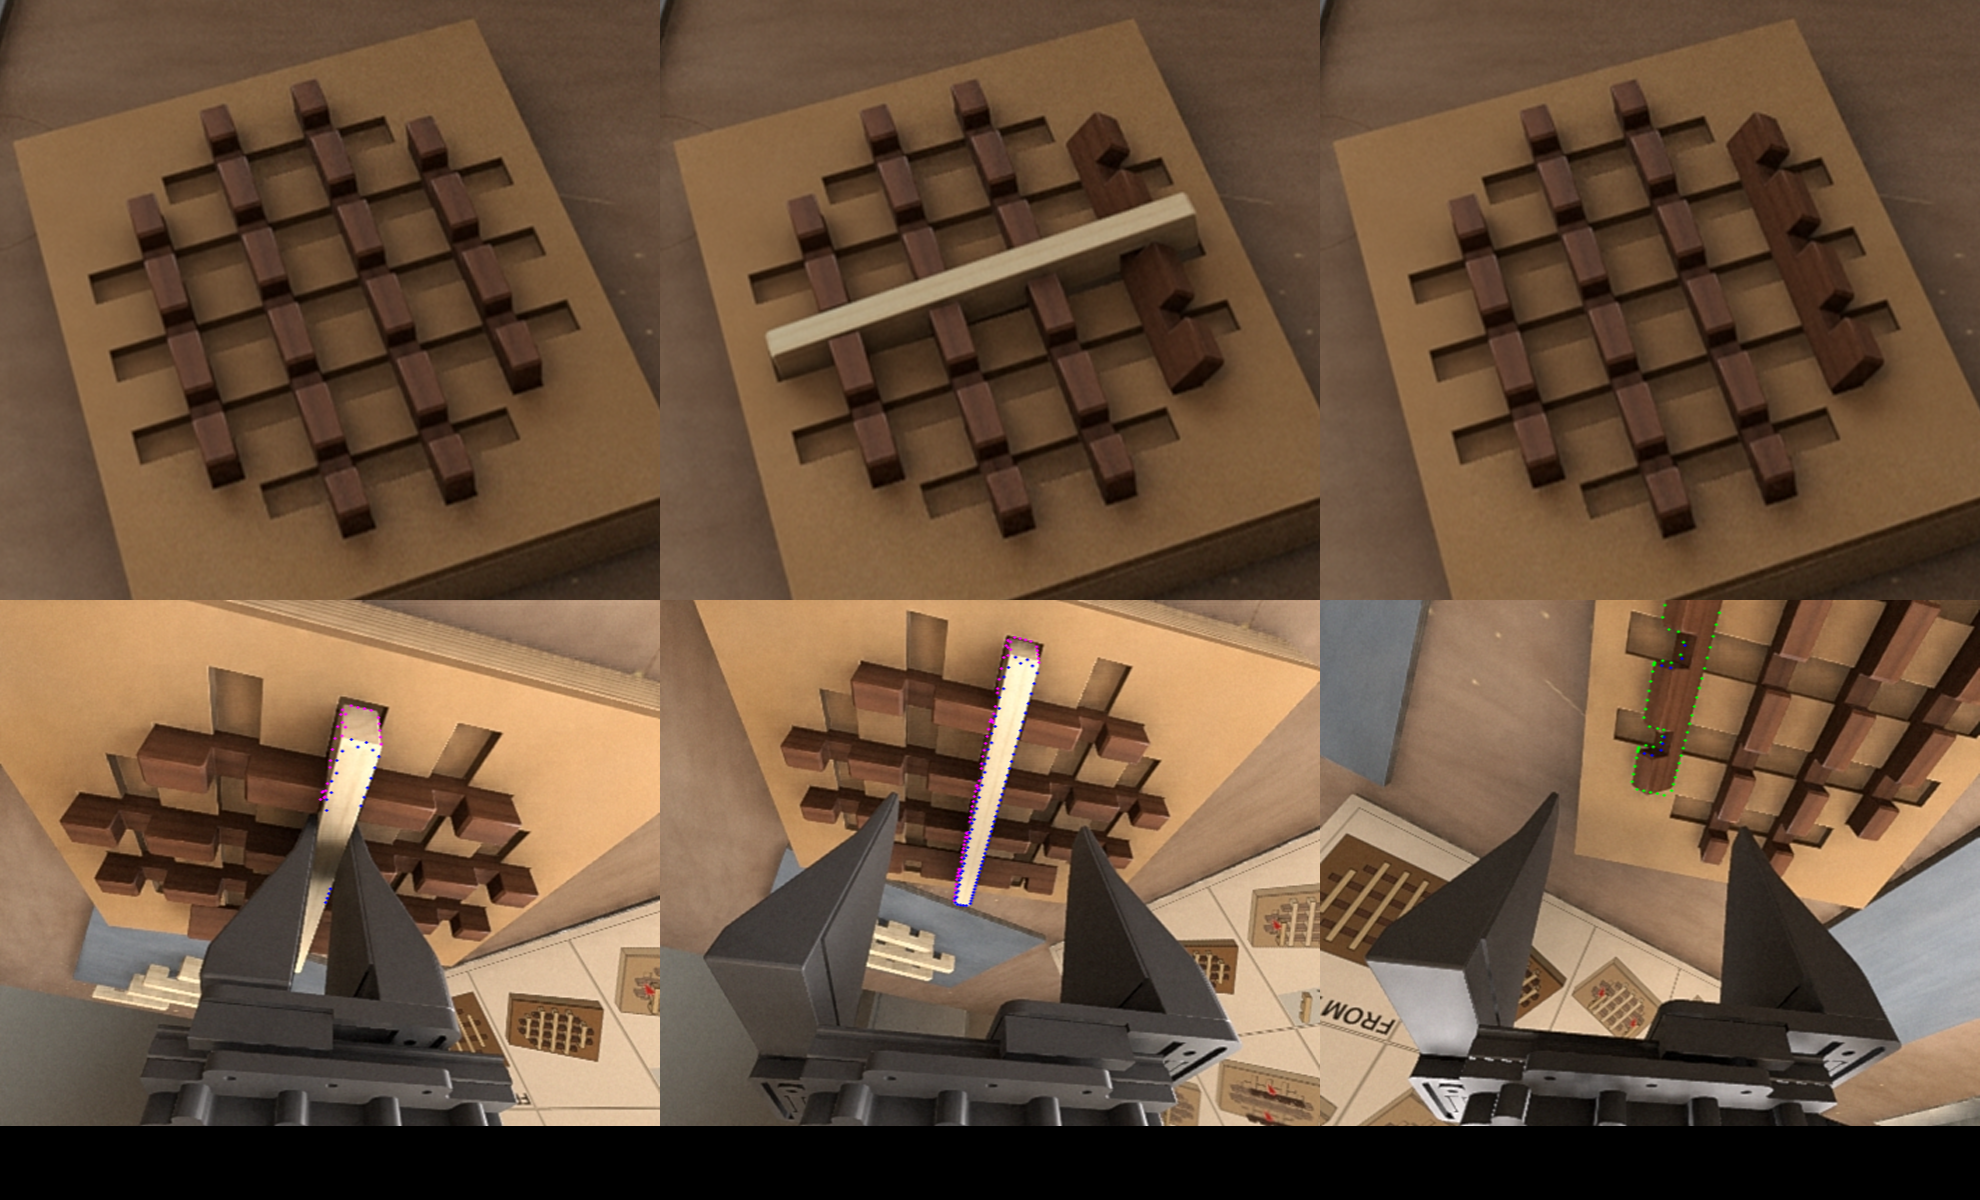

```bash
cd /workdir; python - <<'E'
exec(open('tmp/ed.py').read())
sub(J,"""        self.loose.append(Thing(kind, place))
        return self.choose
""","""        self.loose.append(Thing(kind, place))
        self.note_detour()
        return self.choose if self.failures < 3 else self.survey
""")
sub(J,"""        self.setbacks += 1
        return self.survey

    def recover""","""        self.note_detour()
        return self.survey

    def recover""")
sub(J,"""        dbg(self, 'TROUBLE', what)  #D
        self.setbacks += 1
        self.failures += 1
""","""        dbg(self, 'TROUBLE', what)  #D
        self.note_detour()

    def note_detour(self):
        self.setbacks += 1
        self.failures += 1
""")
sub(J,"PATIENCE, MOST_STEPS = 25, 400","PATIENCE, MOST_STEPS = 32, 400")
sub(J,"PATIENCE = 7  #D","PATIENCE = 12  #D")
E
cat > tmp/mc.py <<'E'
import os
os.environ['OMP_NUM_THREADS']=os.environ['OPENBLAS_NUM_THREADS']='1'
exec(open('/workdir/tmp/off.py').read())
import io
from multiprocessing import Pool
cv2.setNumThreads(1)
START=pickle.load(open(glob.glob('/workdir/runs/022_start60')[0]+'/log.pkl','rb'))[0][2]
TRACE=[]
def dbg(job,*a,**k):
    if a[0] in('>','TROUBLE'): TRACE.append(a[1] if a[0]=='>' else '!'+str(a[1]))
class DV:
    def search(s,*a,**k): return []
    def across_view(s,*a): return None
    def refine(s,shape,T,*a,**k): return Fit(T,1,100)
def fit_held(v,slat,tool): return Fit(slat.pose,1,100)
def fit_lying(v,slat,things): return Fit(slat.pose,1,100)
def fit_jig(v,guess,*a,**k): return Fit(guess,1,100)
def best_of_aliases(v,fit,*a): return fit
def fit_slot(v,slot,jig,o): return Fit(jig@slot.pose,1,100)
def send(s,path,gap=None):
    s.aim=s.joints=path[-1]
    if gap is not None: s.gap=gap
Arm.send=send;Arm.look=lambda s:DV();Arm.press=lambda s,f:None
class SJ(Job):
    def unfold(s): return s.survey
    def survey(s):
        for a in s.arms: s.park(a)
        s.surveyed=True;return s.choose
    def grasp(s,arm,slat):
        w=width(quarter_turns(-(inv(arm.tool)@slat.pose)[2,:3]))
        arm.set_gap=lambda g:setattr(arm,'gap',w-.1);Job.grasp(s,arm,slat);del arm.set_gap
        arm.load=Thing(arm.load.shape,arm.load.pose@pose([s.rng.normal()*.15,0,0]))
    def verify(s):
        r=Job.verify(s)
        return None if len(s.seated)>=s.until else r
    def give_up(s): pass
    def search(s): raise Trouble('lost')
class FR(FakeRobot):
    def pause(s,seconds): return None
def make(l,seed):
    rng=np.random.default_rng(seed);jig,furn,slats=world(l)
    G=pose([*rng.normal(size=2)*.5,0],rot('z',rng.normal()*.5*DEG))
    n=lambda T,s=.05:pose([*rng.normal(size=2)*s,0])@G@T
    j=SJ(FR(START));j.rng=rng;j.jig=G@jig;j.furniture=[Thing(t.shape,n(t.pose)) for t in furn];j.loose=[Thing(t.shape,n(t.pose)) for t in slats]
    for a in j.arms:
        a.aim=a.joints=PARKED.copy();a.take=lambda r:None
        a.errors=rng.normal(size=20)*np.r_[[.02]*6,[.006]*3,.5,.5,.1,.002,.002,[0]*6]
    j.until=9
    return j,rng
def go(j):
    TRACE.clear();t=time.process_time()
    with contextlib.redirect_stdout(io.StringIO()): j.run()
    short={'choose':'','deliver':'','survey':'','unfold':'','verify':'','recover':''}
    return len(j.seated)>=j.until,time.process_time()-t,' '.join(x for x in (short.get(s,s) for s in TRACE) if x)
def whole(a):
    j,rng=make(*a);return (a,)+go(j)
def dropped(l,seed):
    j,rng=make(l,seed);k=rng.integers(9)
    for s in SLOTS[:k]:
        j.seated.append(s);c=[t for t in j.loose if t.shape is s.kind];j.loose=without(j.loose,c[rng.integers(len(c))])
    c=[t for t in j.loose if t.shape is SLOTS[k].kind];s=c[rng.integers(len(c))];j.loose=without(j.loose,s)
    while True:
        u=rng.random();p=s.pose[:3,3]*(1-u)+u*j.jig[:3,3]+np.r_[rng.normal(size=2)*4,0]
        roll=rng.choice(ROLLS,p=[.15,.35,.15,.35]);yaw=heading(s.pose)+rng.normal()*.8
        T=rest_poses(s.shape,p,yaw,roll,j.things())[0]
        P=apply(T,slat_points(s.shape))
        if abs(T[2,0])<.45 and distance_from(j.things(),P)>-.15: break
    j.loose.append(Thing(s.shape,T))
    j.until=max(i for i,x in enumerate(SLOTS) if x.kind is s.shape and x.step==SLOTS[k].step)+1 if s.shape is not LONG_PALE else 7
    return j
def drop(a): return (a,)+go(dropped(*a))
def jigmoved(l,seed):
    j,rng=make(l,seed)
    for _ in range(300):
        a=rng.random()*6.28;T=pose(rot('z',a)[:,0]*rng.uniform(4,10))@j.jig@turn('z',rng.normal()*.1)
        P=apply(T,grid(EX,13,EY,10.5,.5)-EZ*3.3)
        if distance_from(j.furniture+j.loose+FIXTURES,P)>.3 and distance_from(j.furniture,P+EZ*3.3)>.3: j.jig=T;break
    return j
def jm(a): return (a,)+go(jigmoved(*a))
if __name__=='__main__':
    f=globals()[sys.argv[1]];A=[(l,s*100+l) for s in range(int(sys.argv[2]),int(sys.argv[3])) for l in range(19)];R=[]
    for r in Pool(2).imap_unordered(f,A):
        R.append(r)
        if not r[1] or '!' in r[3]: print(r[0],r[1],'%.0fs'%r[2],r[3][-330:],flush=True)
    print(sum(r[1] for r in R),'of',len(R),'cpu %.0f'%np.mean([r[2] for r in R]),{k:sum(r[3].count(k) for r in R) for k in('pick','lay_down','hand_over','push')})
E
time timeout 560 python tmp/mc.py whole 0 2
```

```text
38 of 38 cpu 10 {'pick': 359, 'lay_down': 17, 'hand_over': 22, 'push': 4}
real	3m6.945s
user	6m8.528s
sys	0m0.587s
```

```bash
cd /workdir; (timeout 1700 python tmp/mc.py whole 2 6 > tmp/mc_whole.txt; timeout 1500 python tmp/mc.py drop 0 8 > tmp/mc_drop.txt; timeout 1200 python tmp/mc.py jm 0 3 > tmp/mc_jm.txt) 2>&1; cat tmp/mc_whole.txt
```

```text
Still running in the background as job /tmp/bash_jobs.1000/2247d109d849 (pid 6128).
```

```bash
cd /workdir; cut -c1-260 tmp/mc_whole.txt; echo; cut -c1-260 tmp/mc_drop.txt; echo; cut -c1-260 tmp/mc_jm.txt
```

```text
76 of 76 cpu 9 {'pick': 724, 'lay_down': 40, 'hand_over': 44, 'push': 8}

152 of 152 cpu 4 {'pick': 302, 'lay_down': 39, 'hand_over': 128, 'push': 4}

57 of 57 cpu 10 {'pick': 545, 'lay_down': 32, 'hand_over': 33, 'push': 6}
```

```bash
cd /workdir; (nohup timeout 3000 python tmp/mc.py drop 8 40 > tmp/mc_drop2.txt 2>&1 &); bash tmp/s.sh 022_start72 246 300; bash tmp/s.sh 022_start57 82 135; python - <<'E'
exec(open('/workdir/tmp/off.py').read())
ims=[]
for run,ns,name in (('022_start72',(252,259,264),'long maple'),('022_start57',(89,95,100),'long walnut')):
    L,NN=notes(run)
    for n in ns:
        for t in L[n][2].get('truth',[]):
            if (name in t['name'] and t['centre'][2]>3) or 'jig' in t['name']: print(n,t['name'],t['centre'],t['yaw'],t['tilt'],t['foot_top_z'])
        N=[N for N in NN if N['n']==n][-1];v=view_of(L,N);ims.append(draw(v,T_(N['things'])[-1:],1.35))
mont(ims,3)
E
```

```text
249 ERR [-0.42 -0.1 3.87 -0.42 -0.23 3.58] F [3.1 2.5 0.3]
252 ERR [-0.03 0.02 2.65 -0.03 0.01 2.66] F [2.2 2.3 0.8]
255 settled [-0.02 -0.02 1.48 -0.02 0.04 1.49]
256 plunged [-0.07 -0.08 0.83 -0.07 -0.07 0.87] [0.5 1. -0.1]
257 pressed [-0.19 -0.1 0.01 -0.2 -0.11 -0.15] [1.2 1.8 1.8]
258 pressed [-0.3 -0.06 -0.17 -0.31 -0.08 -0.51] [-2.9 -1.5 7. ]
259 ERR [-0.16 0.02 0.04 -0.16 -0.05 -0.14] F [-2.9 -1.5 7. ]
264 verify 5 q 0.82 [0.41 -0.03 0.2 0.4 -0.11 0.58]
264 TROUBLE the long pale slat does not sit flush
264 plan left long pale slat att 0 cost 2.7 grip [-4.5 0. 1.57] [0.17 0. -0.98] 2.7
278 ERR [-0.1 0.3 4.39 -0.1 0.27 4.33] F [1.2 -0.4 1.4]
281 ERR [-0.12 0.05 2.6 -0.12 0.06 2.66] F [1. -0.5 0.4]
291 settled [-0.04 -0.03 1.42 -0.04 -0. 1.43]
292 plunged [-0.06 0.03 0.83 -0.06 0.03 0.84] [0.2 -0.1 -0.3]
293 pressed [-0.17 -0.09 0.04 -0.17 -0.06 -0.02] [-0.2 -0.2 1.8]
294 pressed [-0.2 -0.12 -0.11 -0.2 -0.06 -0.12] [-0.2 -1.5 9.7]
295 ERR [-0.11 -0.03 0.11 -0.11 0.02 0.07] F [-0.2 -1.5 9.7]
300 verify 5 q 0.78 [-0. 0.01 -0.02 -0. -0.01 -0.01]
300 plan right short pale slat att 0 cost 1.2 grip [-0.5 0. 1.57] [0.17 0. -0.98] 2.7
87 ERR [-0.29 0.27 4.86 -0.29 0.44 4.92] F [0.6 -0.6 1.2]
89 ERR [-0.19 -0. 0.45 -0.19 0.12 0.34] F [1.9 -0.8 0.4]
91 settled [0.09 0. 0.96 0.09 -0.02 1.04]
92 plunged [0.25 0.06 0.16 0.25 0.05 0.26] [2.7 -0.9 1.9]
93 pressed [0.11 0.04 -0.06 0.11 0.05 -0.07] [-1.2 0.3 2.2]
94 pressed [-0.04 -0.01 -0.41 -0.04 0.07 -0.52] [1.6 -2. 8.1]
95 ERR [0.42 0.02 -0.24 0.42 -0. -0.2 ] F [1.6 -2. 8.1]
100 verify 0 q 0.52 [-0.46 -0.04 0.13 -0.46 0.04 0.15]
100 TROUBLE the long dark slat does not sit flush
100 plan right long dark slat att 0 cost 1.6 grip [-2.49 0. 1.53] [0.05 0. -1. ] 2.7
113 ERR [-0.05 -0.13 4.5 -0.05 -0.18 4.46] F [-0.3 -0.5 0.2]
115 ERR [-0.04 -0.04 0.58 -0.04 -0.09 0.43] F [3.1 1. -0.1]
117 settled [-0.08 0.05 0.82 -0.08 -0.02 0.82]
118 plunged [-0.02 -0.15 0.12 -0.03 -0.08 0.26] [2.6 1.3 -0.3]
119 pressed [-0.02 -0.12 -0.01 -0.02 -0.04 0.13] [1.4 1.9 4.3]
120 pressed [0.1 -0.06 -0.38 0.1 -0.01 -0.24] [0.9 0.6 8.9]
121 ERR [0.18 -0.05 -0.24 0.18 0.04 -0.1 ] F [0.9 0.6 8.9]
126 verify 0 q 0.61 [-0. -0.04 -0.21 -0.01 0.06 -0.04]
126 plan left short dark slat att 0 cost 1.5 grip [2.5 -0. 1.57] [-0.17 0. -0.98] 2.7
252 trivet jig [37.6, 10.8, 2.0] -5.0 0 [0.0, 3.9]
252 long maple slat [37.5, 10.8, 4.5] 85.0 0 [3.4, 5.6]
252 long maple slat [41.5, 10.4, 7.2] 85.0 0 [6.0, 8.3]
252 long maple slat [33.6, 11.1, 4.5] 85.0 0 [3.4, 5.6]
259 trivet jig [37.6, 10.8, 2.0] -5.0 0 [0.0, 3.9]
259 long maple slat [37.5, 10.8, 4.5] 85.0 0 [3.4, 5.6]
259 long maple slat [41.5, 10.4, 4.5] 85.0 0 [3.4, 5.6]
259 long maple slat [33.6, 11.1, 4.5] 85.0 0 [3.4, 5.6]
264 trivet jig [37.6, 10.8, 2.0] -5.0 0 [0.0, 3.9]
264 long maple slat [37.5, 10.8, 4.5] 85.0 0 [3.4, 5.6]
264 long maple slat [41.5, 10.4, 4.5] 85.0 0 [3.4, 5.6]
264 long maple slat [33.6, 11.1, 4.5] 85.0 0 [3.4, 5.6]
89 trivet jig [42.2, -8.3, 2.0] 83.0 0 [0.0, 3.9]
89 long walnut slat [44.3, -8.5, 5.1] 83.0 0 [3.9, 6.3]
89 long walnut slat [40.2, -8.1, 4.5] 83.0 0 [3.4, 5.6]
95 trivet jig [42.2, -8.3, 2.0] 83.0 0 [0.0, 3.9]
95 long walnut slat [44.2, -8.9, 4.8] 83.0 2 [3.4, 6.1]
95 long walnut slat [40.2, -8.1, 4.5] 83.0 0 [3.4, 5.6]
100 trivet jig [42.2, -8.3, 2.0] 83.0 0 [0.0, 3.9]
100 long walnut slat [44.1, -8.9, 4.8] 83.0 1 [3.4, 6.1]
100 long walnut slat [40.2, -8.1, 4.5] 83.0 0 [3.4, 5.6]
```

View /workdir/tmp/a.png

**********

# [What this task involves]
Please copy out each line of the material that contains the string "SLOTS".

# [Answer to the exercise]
    for s in SLOTS[:k]:
    c=[t for t in j.loose if t.shape is SLOTS[k].kind];s=c[rng.integers(len(c))];j.loose=without(j.loose,s)
    j.until=max(i for i,x in enumerate(SLOTS) if x.kind is s.shape and x.step==SLOTS[k].step)+1 if s.shape is not LONG_PALE else 7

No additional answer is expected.